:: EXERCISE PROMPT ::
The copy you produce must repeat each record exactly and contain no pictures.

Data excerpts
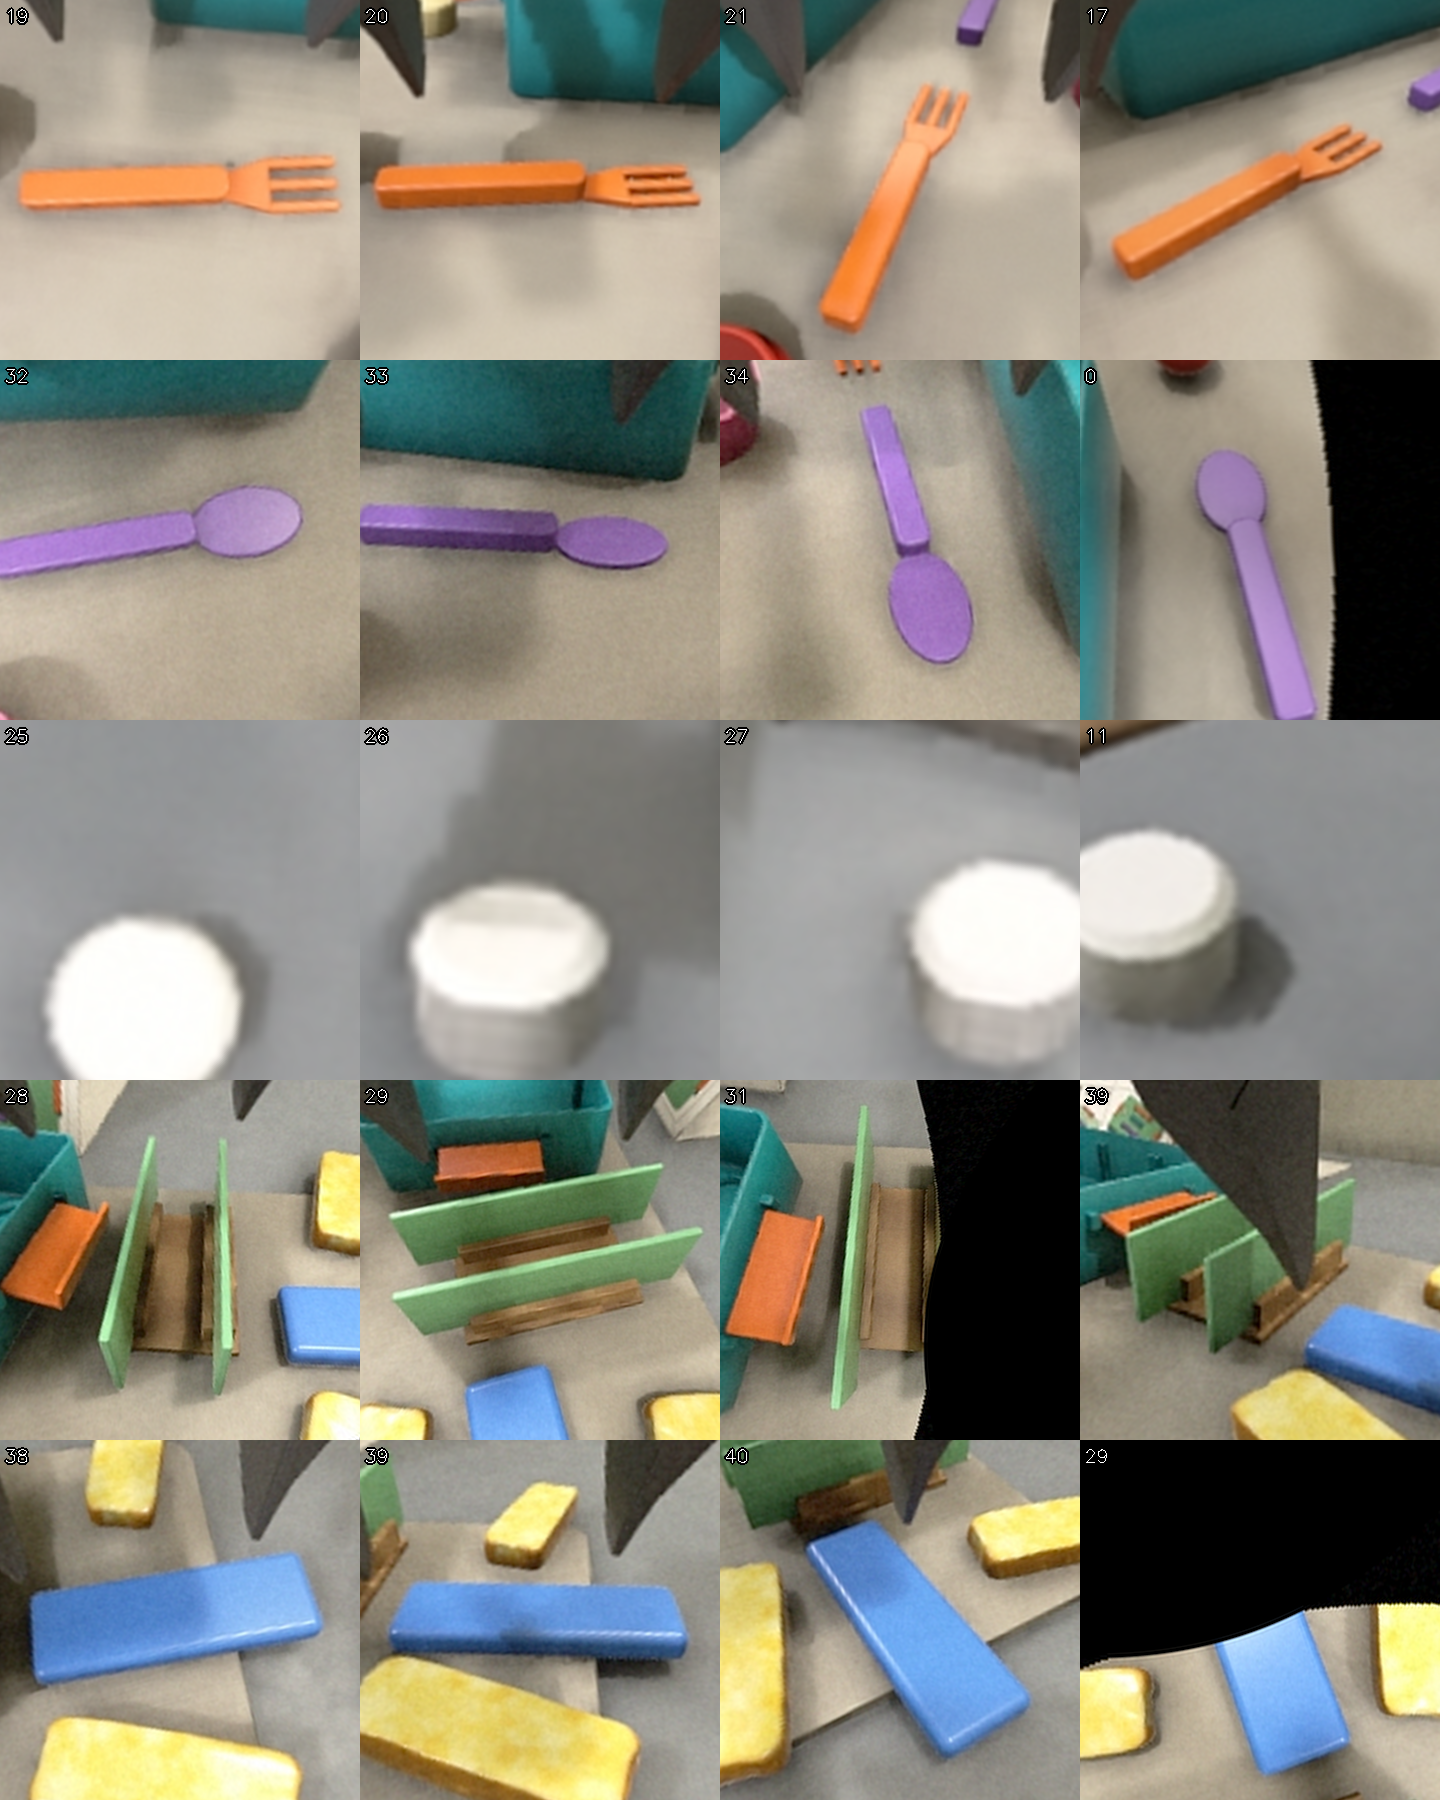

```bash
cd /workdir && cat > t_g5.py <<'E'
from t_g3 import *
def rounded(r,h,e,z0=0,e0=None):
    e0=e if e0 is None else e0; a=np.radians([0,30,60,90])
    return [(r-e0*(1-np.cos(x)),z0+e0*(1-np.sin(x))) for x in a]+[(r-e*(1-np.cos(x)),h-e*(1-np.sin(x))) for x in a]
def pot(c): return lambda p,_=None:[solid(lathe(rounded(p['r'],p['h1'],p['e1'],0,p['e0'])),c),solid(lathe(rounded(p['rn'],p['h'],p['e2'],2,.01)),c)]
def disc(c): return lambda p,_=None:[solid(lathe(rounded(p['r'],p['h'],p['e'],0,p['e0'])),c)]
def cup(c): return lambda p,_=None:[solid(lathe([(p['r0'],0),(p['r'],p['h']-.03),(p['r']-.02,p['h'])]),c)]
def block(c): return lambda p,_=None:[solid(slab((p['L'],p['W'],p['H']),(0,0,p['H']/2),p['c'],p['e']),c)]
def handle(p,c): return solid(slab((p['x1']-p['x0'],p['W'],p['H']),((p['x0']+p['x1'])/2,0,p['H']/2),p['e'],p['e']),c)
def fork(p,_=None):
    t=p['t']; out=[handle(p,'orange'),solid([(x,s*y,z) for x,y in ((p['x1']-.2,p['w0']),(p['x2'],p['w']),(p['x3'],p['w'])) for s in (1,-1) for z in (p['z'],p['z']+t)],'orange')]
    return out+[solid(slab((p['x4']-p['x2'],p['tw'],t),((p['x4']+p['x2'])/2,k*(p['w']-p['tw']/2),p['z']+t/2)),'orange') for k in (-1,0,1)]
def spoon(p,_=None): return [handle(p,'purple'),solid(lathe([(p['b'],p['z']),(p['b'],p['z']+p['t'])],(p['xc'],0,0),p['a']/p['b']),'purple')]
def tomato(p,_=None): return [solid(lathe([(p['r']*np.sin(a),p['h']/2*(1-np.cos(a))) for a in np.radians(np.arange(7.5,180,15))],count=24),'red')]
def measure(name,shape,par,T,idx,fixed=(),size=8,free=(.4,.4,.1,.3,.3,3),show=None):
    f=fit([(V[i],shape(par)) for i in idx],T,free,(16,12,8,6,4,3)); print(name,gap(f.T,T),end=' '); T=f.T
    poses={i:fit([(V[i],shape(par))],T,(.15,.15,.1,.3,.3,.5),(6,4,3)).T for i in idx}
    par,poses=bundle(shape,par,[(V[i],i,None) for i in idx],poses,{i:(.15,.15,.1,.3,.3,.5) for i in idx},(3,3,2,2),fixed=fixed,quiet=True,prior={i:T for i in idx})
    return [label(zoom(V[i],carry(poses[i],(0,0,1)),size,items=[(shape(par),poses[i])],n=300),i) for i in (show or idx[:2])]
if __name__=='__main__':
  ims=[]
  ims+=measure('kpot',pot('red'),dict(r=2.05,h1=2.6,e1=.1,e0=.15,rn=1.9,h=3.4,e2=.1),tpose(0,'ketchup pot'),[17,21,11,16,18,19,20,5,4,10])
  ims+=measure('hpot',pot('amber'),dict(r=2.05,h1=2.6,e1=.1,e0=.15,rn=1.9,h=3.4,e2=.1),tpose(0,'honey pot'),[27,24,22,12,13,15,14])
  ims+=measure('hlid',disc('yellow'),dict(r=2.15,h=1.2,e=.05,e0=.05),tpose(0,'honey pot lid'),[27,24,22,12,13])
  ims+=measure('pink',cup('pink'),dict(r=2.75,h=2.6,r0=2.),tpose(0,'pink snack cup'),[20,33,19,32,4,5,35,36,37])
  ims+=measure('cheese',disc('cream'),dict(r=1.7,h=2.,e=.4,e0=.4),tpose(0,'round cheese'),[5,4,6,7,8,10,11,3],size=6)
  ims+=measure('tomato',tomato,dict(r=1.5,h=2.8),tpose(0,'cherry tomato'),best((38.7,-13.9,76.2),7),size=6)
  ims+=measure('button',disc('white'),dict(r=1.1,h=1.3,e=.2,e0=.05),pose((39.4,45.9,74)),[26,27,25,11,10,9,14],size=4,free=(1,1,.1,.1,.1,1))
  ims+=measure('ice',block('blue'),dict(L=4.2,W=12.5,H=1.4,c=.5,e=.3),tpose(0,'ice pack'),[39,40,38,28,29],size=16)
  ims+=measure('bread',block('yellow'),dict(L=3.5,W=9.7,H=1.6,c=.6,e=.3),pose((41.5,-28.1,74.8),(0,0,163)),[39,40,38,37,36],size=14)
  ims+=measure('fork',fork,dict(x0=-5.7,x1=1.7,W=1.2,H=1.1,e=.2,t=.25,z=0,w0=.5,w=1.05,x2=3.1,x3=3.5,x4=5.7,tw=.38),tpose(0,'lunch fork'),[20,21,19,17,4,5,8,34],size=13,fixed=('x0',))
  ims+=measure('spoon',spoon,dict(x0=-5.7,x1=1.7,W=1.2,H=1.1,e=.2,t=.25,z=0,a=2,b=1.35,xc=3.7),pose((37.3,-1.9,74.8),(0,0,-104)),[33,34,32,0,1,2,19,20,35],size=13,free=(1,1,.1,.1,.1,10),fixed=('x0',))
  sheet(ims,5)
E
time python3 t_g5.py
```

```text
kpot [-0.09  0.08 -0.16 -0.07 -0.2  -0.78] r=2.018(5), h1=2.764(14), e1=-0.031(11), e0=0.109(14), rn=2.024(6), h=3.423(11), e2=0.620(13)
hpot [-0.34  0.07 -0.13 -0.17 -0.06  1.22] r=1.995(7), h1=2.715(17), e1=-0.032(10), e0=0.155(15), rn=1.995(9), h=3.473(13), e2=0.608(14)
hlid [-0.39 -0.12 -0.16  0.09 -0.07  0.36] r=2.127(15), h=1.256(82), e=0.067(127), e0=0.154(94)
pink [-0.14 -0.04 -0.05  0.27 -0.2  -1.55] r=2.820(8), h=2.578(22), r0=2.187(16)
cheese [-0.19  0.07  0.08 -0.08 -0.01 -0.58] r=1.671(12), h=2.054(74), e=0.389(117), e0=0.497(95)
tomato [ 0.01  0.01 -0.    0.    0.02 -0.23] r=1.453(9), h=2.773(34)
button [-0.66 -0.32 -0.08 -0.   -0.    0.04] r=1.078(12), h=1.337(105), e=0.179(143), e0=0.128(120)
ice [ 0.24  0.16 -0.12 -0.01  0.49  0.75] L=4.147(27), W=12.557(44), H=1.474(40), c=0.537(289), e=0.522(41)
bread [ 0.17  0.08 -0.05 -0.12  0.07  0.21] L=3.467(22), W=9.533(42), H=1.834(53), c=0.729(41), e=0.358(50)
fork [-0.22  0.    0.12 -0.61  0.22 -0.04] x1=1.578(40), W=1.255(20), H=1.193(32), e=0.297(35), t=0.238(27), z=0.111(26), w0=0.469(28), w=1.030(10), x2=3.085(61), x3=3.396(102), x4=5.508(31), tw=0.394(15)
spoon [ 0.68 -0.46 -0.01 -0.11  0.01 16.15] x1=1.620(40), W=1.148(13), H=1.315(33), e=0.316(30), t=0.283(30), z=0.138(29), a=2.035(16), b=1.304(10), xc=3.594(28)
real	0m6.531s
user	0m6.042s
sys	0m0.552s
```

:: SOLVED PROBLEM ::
```bash
cd /workdir && cat > t_g5.py <<'E'
from t_g3 import *
def rounded(r,h,e,z0=0,e0=None):
    e0=e if e0 is None else e0; a=np.radians([0,30,60,90])
    return [(r-e0*(1-np.cos(x)),z0+e0*(1-np.sin(x))) for x in a]+[(r-e*(1-np.cos(x)),h-e*(1-np.sin(x))) for x in a]
def pot(c): return lambda p,_=None:[solid(lathe(rounded(p['r'],p['h1'],p['e1'],0,p['e0'])),c),solid(lathe(rounded(p['rn'],p['h'],p['e2'],2,.01)),c)]
def disc(c): return lambda p,_=None:[solid(lathe(rounded(p['r'],p['h'],p['e'],0,p['e0'])),c)]
def cup(c): return lambda p,_=None:[solid(lathe([(p['r0'],0),(p['r'],p['h']-.03),(p['r']-.02,p['h'])]),c)]
def block(c): return lambda p,_=None:[solid(slab((p['L'],p['W'],p['H']),(0,0,p['H']/2),p['c'],p['e']),c)]
def handle(p,c): return solid(slab((p['x1']-p['x0'],p['W'],p['H']),((p['x0']+p['x1'])/2,0,p['H']/2),p['e'],p['e']),c)
def fork(p,_=None):
    t=p['t']; out=[handle(p,'orange'),solid([(x,s*y,z) for x,y in ((p['x1']-.2,p['w0']),(p['x2'],p['w']),(p['x3'],p['w'])) for s in (1,-1) for z in (p['z'],p['z']+t)],'orange')]
    return out+[solid(slab((p['x4']-p['x2'],p['tw'],t),((p['x4']+p['x2'])/2,k*(p['w']-p['tw']/2),p['z']+t/2)),'orange') for k in (-1,0,1)]
def spoon(p,_=None): return [handle(p,'purple'),solid(lathe([(p['b'],p['z']),(p['b'],p['z']+p['t'])],(p['xc'],0,0),p['a']/p['b']),'purple')]
def tomato(p,_=None): return [solid(lathe([(p['r']*np.sin(a),p['h']/2*(1-np.cos(a))) for a in np.radians(np.arange(7.5,180,15))],count=24),'red')]
def measure(name,shape,par,T,idx,fixed=(),size=8,free=(.4,.4,.1,.3,.3,3),show=None):
    f=fit([(V[i],shape(par)) for i in idx],T,free,(16,12,8,6,4,3)); print(name,gap(f.T,T),end=' '); T=f.T
    poses={i:fit([(V[i],shape(par))],T,(.15,.15,.1,.3,.3,.5),(6,4,3)).T for i in idx}
    par,poses=bundle(shape,par,[(V[i],i,None) for i in idx],poses,{i:(.15,.15,.1,.3,.3,.5) for i in idx},(3,3,2,2),fixed=fixed,quiet=True,prior={i:T for i in idx})
    return [label(zoom(V[i],carry(poses[i],(0,0,1)),size,items=[(shape(par),poses[i])],n=300),i) for i in (show or idx[:2])]
if __name__=='__main__':
  ims=[]
  ims+=measure('kpot',pot('red'),dict(r=2.05,h1=2.6,e1=.1,e0=.15,rn=1.9,h=3.4,e2=.1),tpose(0,'ketchup pot'),[17,21,11,16,18,19,20,5,4,10])
  ims+=measure('hpot',pot('amber'),dict(r=2.05,h1=2.6,e1=.1,e0=.15,rn=1.9,h=3.4,e2=.1),tpose(0,'honey pot'),[27,24,22,12,13,15,14])
  ims+=measure('hlid',disc('yellow'),dict(r=2.15,h=1.2,e=.05,e0=.05),tpose(0,'honey pot lid'),[27,24,22,12,13])
  ims+=measure('pink',cup('pink'),dict(r=2.75,h=2.6,r0=2.),tpose(0,'pink snack cup'),[20,33,19,32,4,5,35,36,37])
  ims+=measure('cheese',disc('cream'),dict(r=1.7,h=2.,e=.4,e0=.4),tpose(0,'round cheese'),[5,4,6,7,8,10,11,3],size=6)
  ims+=measure('tomato',tomato,dict(r=1.5,h=2.8),tpose(0,'cherry tomato'),best((38.7,-13.9,76.2),7),size=6)
  ims+=measure('button',disc('white'),dict(r=1.1,h=1.3,e=.2,e0=.05),pose((39.4,45.9,74)),[26,27,25,11,10,9,14],size=4,free=(1,1,.1,.1,.1,1))
  ims+=measure('ice',block('blue'),dict(L=4.2,W=12.5,H=1.4,c=.5,e=.3),tpose(0,'ice pack'),[39,40,38,28,29],size=16)
  ims+=measure('bread',block('yellow'),dict(L=3.5,W=9.7,H=1.6,c=.6,e=.3),pose((41.5,-28.1,74.8),(0,0,163)),[39,40,38,37,36],size=14)
  ims+=measure('fork',fork,dict(x0=-5.7,x1=1.7,W=1.2,H=1.1,e=.2,t=.25,z=0,w0=.5,w=1.05,x2=3.1,x3=3.5,x4=5.7,tw=.38),tpose(0,'lunch fork'),[20,21,19,17,4,5,8,34],size=13,fixed=('x0',))
  ims+=measure('spoon',spoon,dict(x0=-5.7,x1=1.7,W=1.2,H=1.1,e=.2,t=.25,z=0,a=2,b=1.35,xc=3.7),pose((37.3,-1.9,74.8),(0,0,-104)),[33,34,32,0,1,2,19,20,35],size=13,free=(1,1,.1,.1,.1,10),fixed=('x0',))
  sheet(ims,5)
E
time python3 t_g5.py
```

```text
kpot [-0.09  0.08 -0.16 -0.07 -0.2  -0.78] r=2.018(5), h1=2.764(14), e1=-0.031(11), e0=0.109(14), rn=2.024(6), h=3.423(11), e2=0.620(13)
hpot [-0.34  0.07 -0.13 -0.17 -0.06  1.22] r=1.995(7), h1=2.715(17), e1=-0.032(10), e0=0.155(15), rn=1.995(9), h=3.473(13), e2=0.608(14)
hlid [-0.39 -0.12 -0.16  0.09 -0.07  0.36] r=2.127(15), h=1.256(82), e=0.067(127), e0=0.154(94)
pink [-0.14 -0.04 -0.05  0.27 -0.2  -1.55] r=2.820(8), h=2.578(22), r0=2.187(16)
cheese [-0.19  0.07  0.08 -0.08 -0.01 -0.58] r=1.671(12), h=2.054(74), e=0.389(117), e0=0.497(95)
tomato [ 0.01  0.01 -0.    0.    0.02 -0.23] r=1.453(9), h=2.773(34)
button [-0.66 -0.32 -0.08 -0.   -0.    0.04] r=1.078(12), h=1.337(105), e=0.179(143), e0=0.128(120)
ice [ 0.24  0.16 -0.12 -0.01  0.49  0.75] L=4.147(27), W=12.557(44), H=1.474(40), c=0.537(289), e=0.522(41)
bread [ 0.17  0.08 -0.05 -0.12  0.07  0.21] L=3.467(22), W=9.533(42), H=1.834(53), c=0.729(41), e=0.358(50)
fork [-0.22  0.    0.12 -0.61  0.22 -0.04] x1=1.578(40), W=1.255(20), H=1.193(32), e=0.297(35), t=0.238(27), z=0.111(26), w0=0.469(28), w=1.030(10), x2=3.085(61), x3=3.396(102), x4=5.508(31), tw=0.394(15)
spoon [ 0.68 -0.46 -0.01 -0.11  0.01 16.15] x1=1.620(40), W=1.148(13), H=1.315(33), e=0.316(30), t=0.283(30), z=0.138(29), a=2.035(16), b=1.304(10), xc=3.594(28)
real	0m6.531s
user	0m6.042s
sys	0m0.552s
```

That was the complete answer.